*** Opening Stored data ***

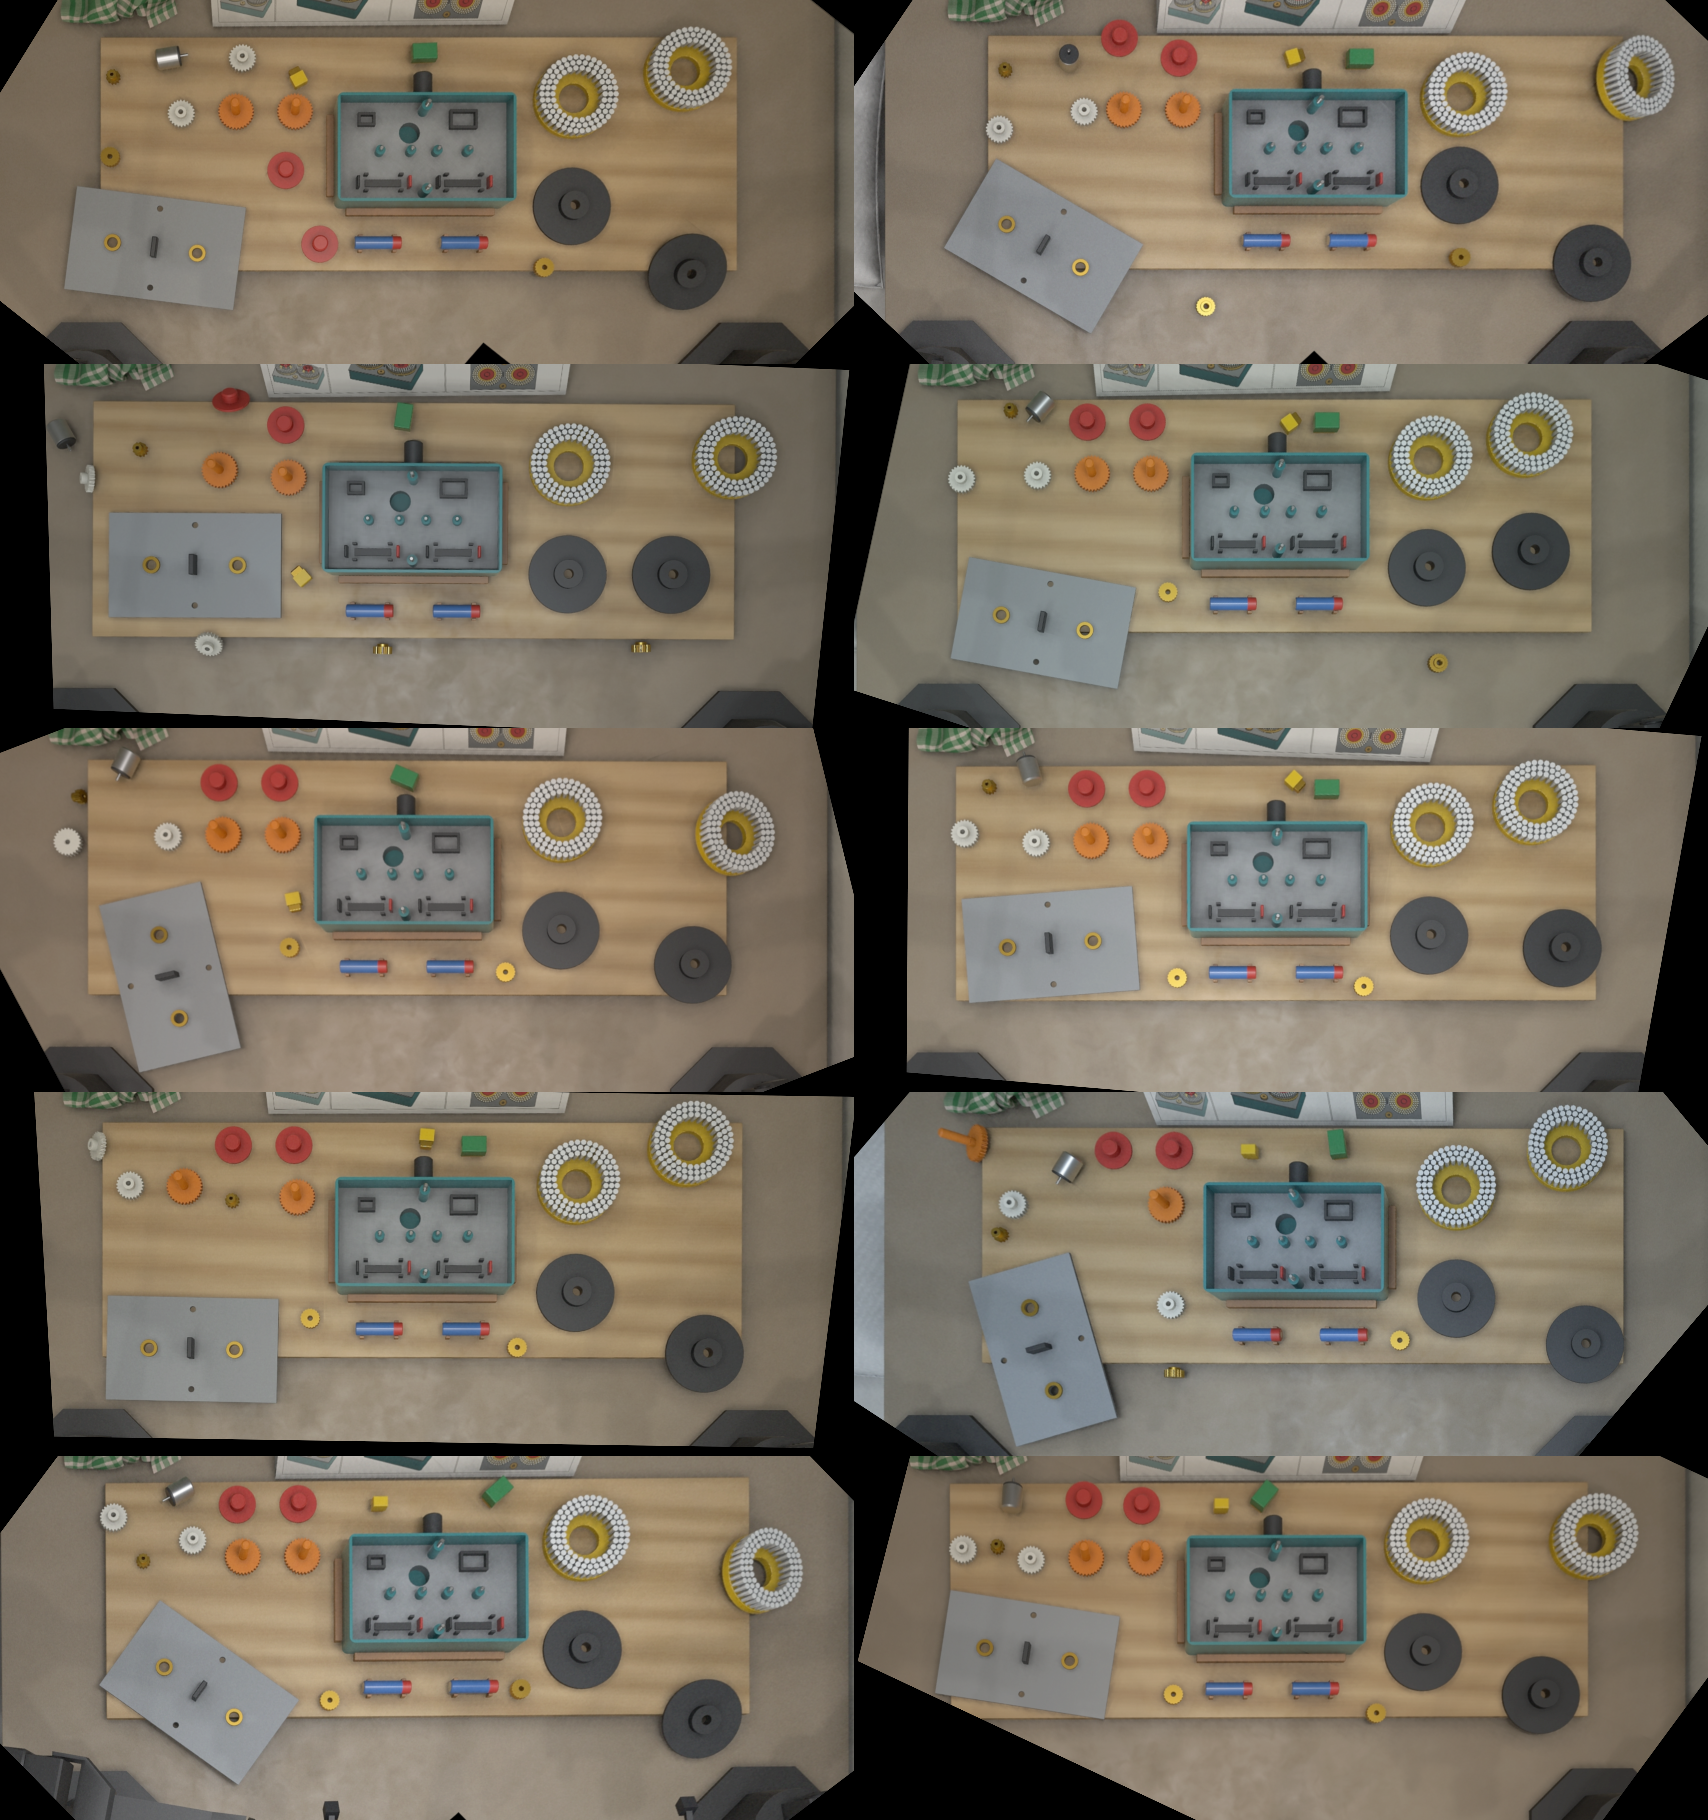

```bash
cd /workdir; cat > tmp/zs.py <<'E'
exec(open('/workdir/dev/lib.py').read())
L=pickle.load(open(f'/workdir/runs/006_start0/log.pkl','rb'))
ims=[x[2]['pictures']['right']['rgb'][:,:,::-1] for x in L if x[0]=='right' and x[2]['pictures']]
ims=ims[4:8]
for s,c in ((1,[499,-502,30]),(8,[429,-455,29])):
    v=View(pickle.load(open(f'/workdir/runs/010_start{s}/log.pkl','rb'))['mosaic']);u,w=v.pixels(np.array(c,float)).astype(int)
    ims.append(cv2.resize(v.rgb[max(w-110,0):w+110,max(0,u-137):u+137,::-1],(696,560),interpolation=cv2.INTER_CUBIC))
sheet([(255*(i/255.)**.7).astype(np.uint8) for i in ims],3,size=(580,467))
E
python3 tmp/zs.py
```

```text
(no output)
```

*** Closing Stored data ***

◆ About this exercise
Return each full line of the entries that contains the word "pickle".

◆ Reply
L=pickle.load(open(f'/workdir/runs/006_start0/log.pkl','rb'))
    v=View(pickle.load(open(f'/workdir/runs/010_start{s}/log.pkl','rb'))['mosaic']);u,w=v.pixels(np.array(c,float)).astype(int)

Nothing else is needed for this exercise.